Habiendo planeado la ruta con antelación, me organicé con la reserva de los alojamientos. En muchos casos subestimé mi capacidad de quemar kilómetros en un día, pero esto me permitió conservar cierto «margen de maniobra», para desviaciones o añadidos inesperados. En cualquier caso, reservar con antelación te permite evitar búsquedas de última hora de b&b u hoteles, y además mi viaje coincidió con una serie de días festivos en Irlanda que no había previsto. Si lo hubiera dejado para última hora, seguramente habría encontrado más dificultades o tendría que haber cambiado drásticamente el itinerario. También hay que tener en cuenta que, al viajar solo, no está mal tener a alguien esperando nuestra llegada al final del día.
En cuanto a los neumáticos, opté por un compromiso, un neumático de enduro de carretera capaz de resistir largas distancias sobre el asfalto sin desgastarse demasiado rápido, pero que al mismo tiempo me permitiera las necesarias divagaciones en off-road.
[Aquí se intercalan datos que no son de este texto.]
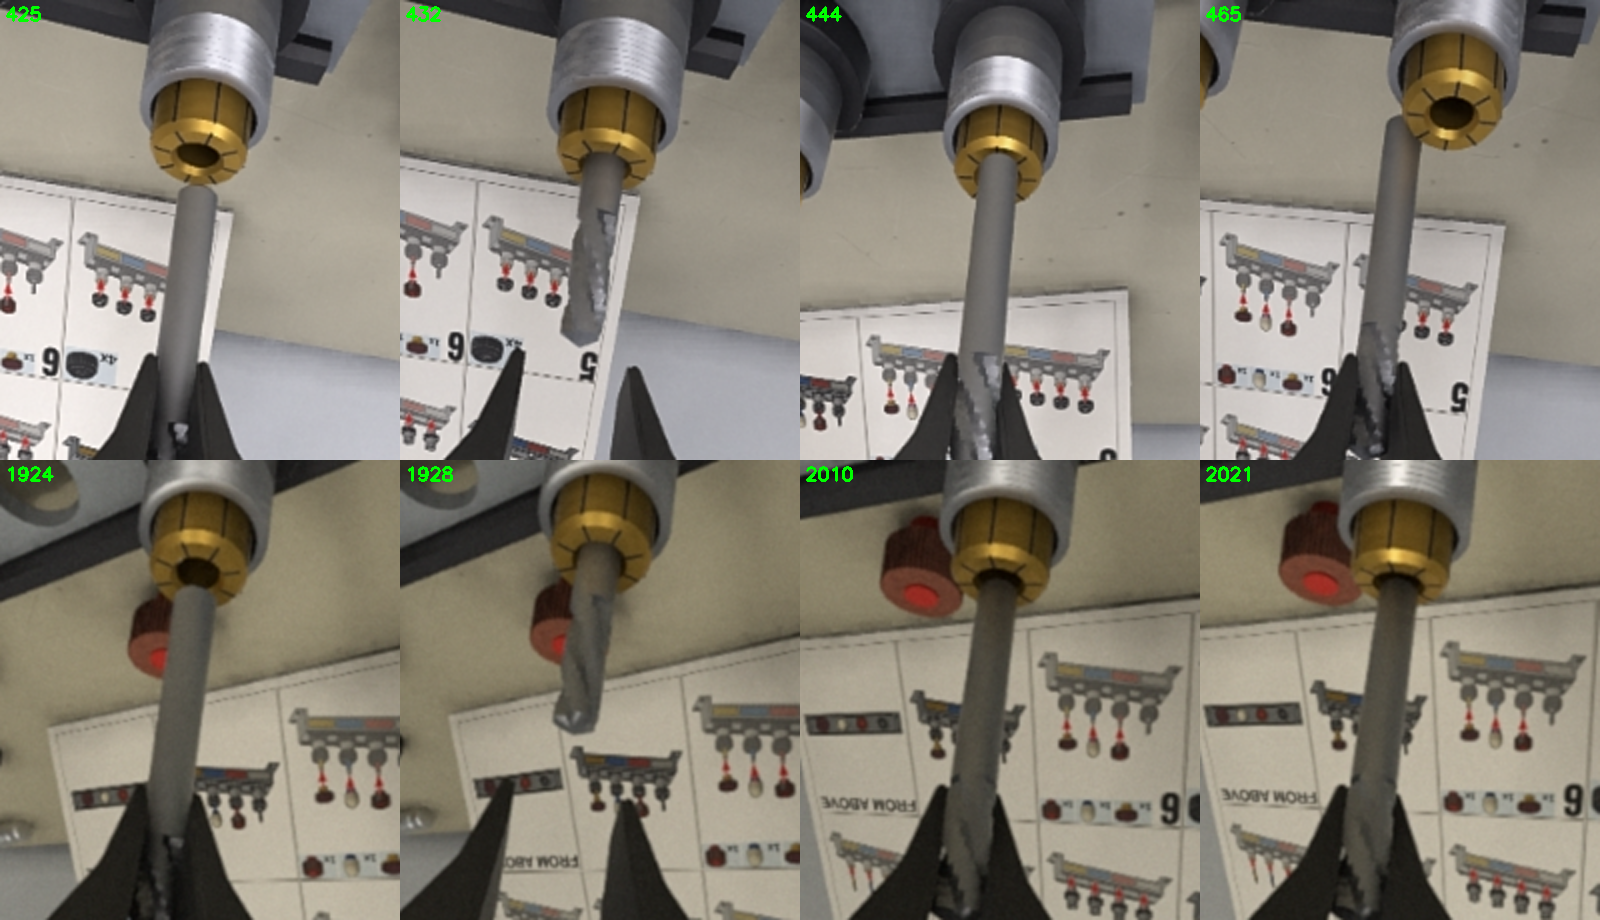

Como aquella tan fangosa de la Isla de Islay. Quizás aún más importante en un viaje así es la elección de la ropa. Me enfrenté a excursiones térmicas de hasta 35°C, algo definitivamente fuera de lo común. Sin embargo, logré vivirlas con el máximo confort, gracias a la ropa modular que elegí. Poder quitarse o ponerse capas rápidamente es la clave para no sufrir ni calor ni frío. Afortunadamente, no me topé con lluvias importantes, pero en estas zonas, en cualquier época del año, conviene llevar un kit o un mono impermeable, aunque llevemos un traje de Gore-Tex® o similar. También es importante que el mencionado kit se coloque en un bolso o mochila de fácil acceso. Pequeño apunte en el que apenas se piensa de antemano: en Irlanda y en todo el Reino Unido, se viaja por el carril izquierdo, por eso es conveniente llevar tus artículos de uso más frecuente en la bolsa izquierda de la moto, para que no tengas que detenerte en medio de la carretera en caso de que necesites parar.